The Weierstrass function is defined as: $$\wp(z) = \frac{1}{z^2}+ {\sum\limits_{\omega\in\Gamma'}} \left (\frac{1}{(z-\omega)^2}-\frac{1}{\omega^2}\right).$$
Fix $r>0$. For $\left|z\right| \leq r,$ we split the sum in two parts: \begin{align} \wp(z) = \frac{1}{z^2}+{\sum_{\substack{\omega\in\Gamma', \\ \left|\omega \right|\leq 2r}}} \left (\frac{1}{(z-\omega)^2}-\frac{1}{\omega^2}\right) + {\sum_{\substack{\omega\in\Gamma', \\ \left|\omega \right|>2r}}} \left (\frac{1}{(z-\omega)^2}-\frac{1}{\omega^2}\right). \end{align} Clearly $z=0$ is a pole of $\wp$. Also, the first part of the summation meromorphic function. Now we will show that the second part of the summation is bounded above and therefore cannot have any pole. Note that $$ \frac{1}{(z-\omega)^2}-\frac{1}{\omega^2} = \frac{z(2\omega - z)}{\omega^2 \left(z-w\right)^2}. $$ Assuming $\left|\omega\right| > 2\left|z\right|$, $$\left| 2\omega - z \right| \leq \left| 2\omega \right| + \left| z \right| < \frac{5}{2}\left| \omega \right|,$$ $$ \left| z-\omega \right| \geq \left| \omega \right| - \left| z \right| > \frac{\left| \omega \right|}{2}.$$ This implies $$ \left| \dfrac{1}{(z-\omega)^2}-\dfrac{1}{\omega^2} \right| \leq \dfrac{\left| z \right| \times \dfrac{5}{2} \left| \omega \right|}{\left| \omega \right|^2 \times \dfrac{\left| \omega \right|^2}{4}} = \dfrac{10\left|z\right|}{\left|\omega\right|^3} \leq \dfrac{10r}{\left|\omega\right|^3}$$
We know that $\sum \frac{1}{\omega^3} < \infty$. Hence $\wp$ is a meromorphic function in $|z|\leq r$.

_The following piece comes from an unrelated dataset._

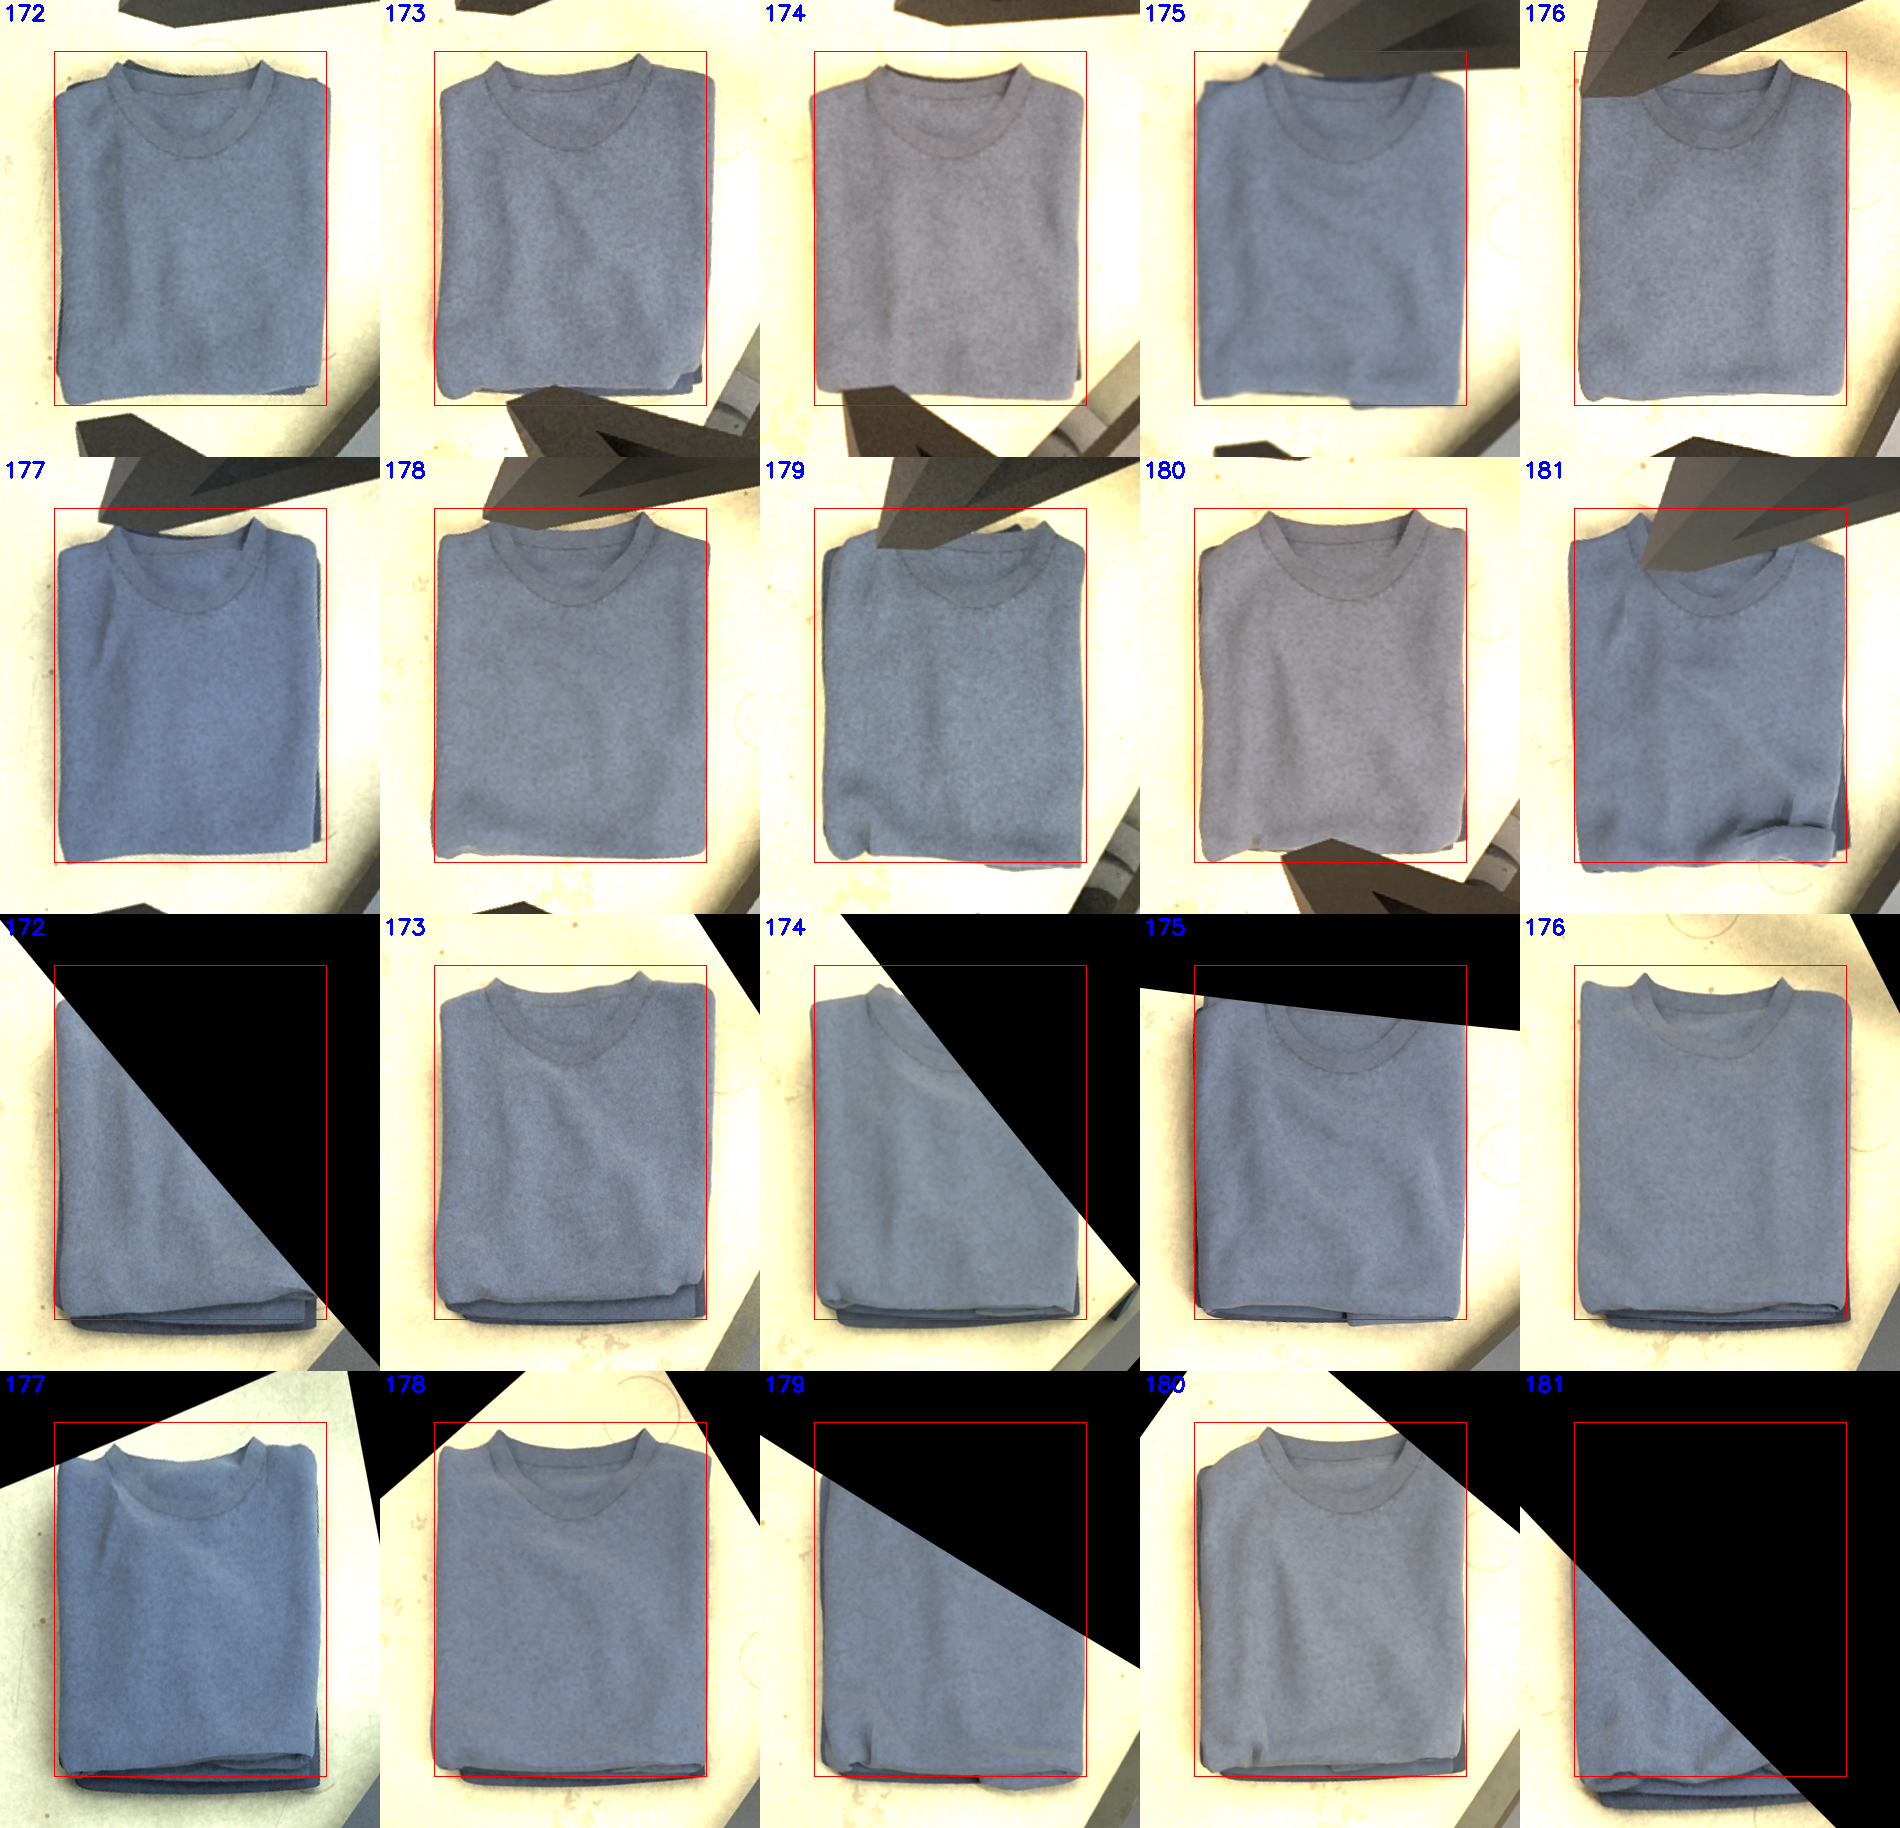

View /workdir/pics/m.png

Now how to show that $\wp$ is meromorphic in $\mathbb{C}$?
I have seen some proofs and I am not able to understand how do they proceed after this step.
For completeness sake, although the question is from years ago, I'll comment what I think is the missing piece in OP's answer.
OP's proof shows the uniform convergence of the function in every disk centered in $0$. What's left to say is that if a function converges uniformly in every compact of an open set then you have a meromorphic function in that set. Given that you have uniform convergence in a set of compacts covering the whole plane (the disks of radius $r$ in this case), you have uniform convergence in every compact just by taking some disk covering it.
Worth mention that this whole process is basically the path to proof Mittag-Lefler theorem via Runge's theorem in an open subset of the complex plane. In this theorem you take some Laurent tails on some discrete set of points and you want to build a meromorphic function. To put it another way, this theorem proofs the existence of a meromorphic function exactly with the poles you want. For that aim, you'd like to use the sum of these tails (called principal parts) in some way so you take an increasing sequence of compacts covering the open set. In each compact, you'd like to take the sum of the principal parts holomorphic in that compact minus some rational function sufficiently close to get uniform convergence (the existence of this rational function is guaranteed by Runge's theorem and in OP's case it's enough with the first term of the Taylor polynomial).
Then in each compact some you separate the function in two parts, just as OP did: one holomorphic which converges uniformly and the meromorphic which is just a finite sum of poles. So your function is a meromorphic function in the compact. The function is meromorphic in every compact of the sequence so it's meromorphic in the whole domain.